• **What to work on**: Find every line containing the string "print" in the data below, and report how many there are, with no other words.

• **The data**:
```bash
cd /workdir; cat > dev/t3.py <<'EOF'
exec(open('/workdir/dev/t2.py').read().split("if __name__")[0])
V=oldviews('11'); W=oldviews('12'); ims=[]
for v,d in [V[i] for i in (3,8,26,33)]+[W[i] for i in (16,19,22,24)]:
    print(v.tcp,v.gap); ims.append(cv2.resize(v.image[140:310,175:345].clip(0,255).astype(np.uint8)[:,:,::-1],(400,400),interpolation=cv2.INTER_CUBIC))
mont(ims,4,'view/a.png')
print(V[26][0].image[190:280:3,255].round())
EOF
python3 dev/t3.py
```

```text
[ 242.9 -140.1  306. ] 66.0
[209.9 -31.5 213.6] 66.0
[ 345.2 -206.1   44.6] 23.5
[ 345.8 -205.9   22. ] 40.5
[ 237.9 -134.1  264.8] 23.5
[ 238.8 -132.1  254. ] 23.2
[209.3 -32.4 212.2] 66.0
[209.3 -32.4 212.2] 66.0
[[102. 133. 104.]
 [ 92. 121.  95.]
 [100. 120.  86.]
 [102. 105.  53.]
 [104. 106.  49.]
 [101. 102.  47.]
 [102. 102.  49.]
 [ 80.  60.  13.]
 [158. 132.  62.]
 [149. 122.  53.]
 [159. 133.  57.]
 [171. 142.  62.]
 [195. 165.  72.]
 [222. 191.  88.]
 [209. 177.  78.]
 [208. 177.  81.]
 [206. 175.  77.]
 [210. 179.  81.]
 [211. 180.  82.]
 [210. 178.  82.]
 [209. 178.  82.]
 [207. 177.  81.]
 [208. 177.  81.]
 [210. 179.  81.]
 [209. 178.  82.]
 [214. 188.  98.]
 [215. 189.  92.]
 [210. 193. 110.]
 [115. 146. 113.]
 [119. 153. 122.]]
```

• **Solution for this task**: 2